Von den vielfältigen Erfahrungen, die die beteiligten Kolleginnen und Kollegen im Verlauf der Forschungsarbeit gemacht haben und von den hierdurch angestoßenen Veränderungsprozessen seien hier einige wesentliche benannt:

  • eine ehrliche und offene Zusammenarbeit unter Fachkollegen ist möglich;
  • es lässt sich auch für eurythmische Prozesse eine Sprache entwickeln, die allen verständlich ist;
  • es ist befruchtend für sich selbst und für andere, die eigene Arbeit mit all ihren Stärken und Schwächen zu teilen;
  • es ist hilfreich, die eigene Suchrichtung auf eine einzige Fragestellung hin zu konzentrieren;
  • der jeweilige Augenblick im Unterricht kann ernst genommen und so geistesgegenwärtig wie möglich betrachtet werden;
  • das eigene Tun und dessen Wirkungen können mit Abstand angeschaut werden, um daraus weitere Fragen und Ideen entwickeln zu können;
  • es heißt, offen zu sein für Unerwartetes, und eventuell die eigene Berufsbiographie in Frage zu stellen;
  • aus alten Gewohnheiten kann ausgebrochen werden – dies gilt es auszuhalten, auch wenn man sich dabei für einen Moment ganz »nackt« fühlen sollte.

Und worum geht es in den nächsten fünf Jahren?

Neben der beschriebenen Praxisforschung ist die Grundlagenarbeit ein Boden für jegliches aktuelle Handeln. Dafür sind folgende Projekte in Arbeit:

  • Neuherausgabe des sogenannten Querbandes »Zur Entstehung und Entwicklung der Eurythmie«. Eine vollständige Dokumentation der verschiedenen Überlieferungen der ersten Eurythmiekurse durch Marie Steiner, Tatiana Kisseleff, Mieta Waller, Lory Smits u.a. zusammen mit Rudolf Steiners Anmerkungen aus seinen Notizbüchern ist in Vorbereitung.
  • Eine Übersicht und Neuordnung der bisher über die Gesamtausgabe (und auch in Ausgaben außerhalb der Gesamtausgabe) verteilten, z. T. noch nicht veröffentlichten Eurythmie-Ansprachen, in denen Rudolf Steiner die Eurythmie von immer neuen Aspekten aus öffentlich und intern vorstellt. Erstmals ist nun auch eine genauere Einordnung der Ansprachen in den eurythmiegeschichtlichen Kontext möglich.
  • Neuauflage des Lauteurythmiekurses »Eurythmie als sichtbare Sprache«.
  • Des weiteren sind Fachbücher zum Inhalt des Lauteurythmiekurses sowie zu methodisch-didaktischen Fragen der Anfangszeit geplant.

All das wird sicher erneute fünf Jahre dauern.

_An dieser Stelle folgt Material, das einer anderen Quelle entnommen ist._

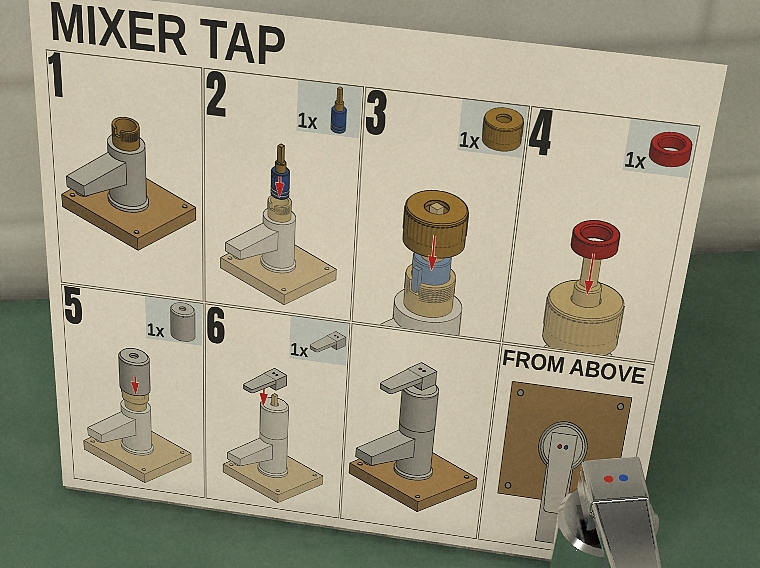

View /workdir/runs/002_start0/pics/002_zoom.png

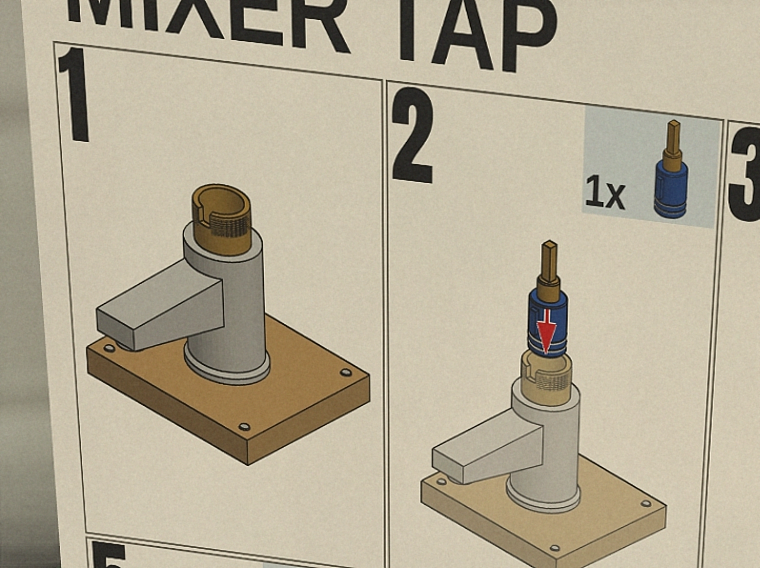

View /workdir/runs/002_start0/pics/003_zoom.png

Zum Autor: Stefan Hasler ist Musiker und Eurythmist. Zusätzlich zu seiner künstlerischen Bühnentätigkeit ist er seit 2003 Professor für Eurythmie an der Alanus-Hochschule. Seit 2015 ist er Leiter der Sektion für Redende und Musizierende Künste am Goetheanum.

Literatur: S. Hasler, Ch. Heinritz: Den eigenen Eurythmieunterricht erforschen, Bd. 1–3, Stuttgart 2013–2016.